An expensive Russian
A while ago I saw in an auction of Raritan stamps, a famous auctioneering firm that has a lot of Russian issues in its programme, from Zemstvos to the independent republics, a block with the motorcycle stamp from 1948 (MFN catalogue no. 5) on offer. Upset price not less than 725,- US$. And despite this looking as an ordinary block.
Although erroneous amounts are printed in catalogues more than once, I still was curious and therefore I went back to the site when the auction was finished, to see the result. The lot had been sold for...... the amazing amount of 1050,- US$:
1948, Motorcyclist, 20k slate blue, raster square, reprint of 1955, block of four, full OG, NH, VF and rare printing variety in multiple
Raritan Stamps Inc. Stamp Auction #51
Closing: Dec 2 - Dec 3, 2011
Bid Info: Price: $725.00 Sold For: $1050.00
At that moment my curiousity started to grow, and I decided to search for more information on this item. Realize that philatelists that pay such an amount of money for a few stamps in general know what they are doing.
First I took my friend the Michel catalogue, but there I did not find any clues that justify this exorbitant price. I only learned there that the issue of September 15th was the first of 2 sports issues in that year, and that there are also horizontal pairs of our stamp that are listed for 1000,- euro. Of the motorcross stamp 1 million pieces have been printed for this issue.

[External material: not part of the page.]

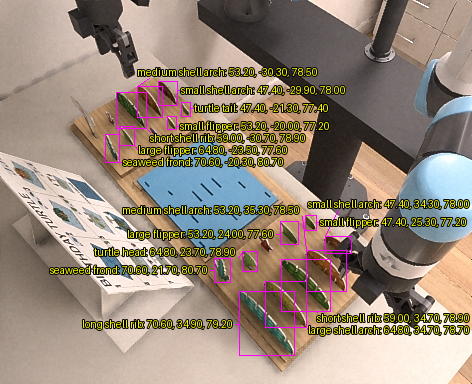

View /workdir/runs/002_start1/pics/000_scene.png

In the description in the auction catalogue is spoken about "raster square", so I started to Google on this. Surprisingly this immediately dellivered an offer on Ebay of a stamp with the optical announcement "Raster Square" and KB.
But this one cost less than 10,- US$. But OK, I bought it as research material. The seller could not give me any further information, and the search was continued. On internet there are different sites where phila-Sherlocks like me can look, and I started at Linns.com. Soon I found under the heading "Reprint" an explanation. According to U.P.U. rules stamps that have already been issued may be reprinted, if announced to the U.P.U. and if they have some significant difference compared to the original issue. And as example the stamps from the Sovjet period are mentioned, in which the raster form differed from the originals. As explanation for the reprint another Sherlock-site, of Joseph Luft, writes that the demand for stamps from that period had grown so much that there was a big shortage of them. Therefore reprints were made of many stamps by the original printer, the Sovjet state printer Goznak (Гознак in Russian, an abbreviation of Государственный знак, Gosoedarstvenny znak, or the National Mint).
Okay, okay, all very well, but what about the high price in that auction? I searched much deeper and wrote to several clubs of Russia collectors. One of this clubs is "Die Arbeitsgemeinschaft Russland/UdSSR e.V.". It appeared that the chairman of this club, Jörg Bochmann, has written a book called "Die Erst-, Nach- und Neuauflagen der UdSSR von 1945 bis 1957" and after exchanging some letters he gave me the information that explains the high price in the auction.
Goznak had to implement the changes as required by the U.P.U. and chose to make the rasters on the printing dyes in another angle. Rasters are the lines that form the small dimples in the dye which hold the ink to be printed until it is transferred onto the paper. Our stamp originally had been printed with a parallelogram
raster and was now reprinted with a square raster.
In the image on the right the raster from the original 1948 stamp:
Left the raster of the reprint from 1956, right the raster of the original from 1948
The reprint from 1956 with square raster
The original from 1948
Also the printing size was changed. The 1948 edition measured 22,0 to 33,5 mm, the reprint 21,5 to 32,5 mm. Further the 0 in the competitors number was thick and round in the 1948 issue, and thinner on the reprint.
Left/background the original, right/foreground the smaller reprint
Supply determines the value, and that is what explains the high price. The auction catalogue speaks about a reprint from 1955. In 1955 a small edition has been printed on white paper as test for the final reprint of the 1948 stamp. In 1956 the big edition of the final reprint has been made on the same "yellowish-grayish" stamp paper as the 1948 stamps. Unfortunately there are no amounts known of the different reprints, as they were only intended for collectors, but it may be clear that the 1955 type is rare.
Only the last few years collectors distinguish between the originals and the reprints. I do not understand why so much money is now payed for reprints, but scarcity explains the rarity.
Summarizing for the "treasure hunters" amongst us: The expensive reprint is the one with an imprint of 21,5 to 32,5 mm and a thin zero, of which the paper lightens nicely bright white under a UV-lamp.
With special thanks to Jörg Bochmann.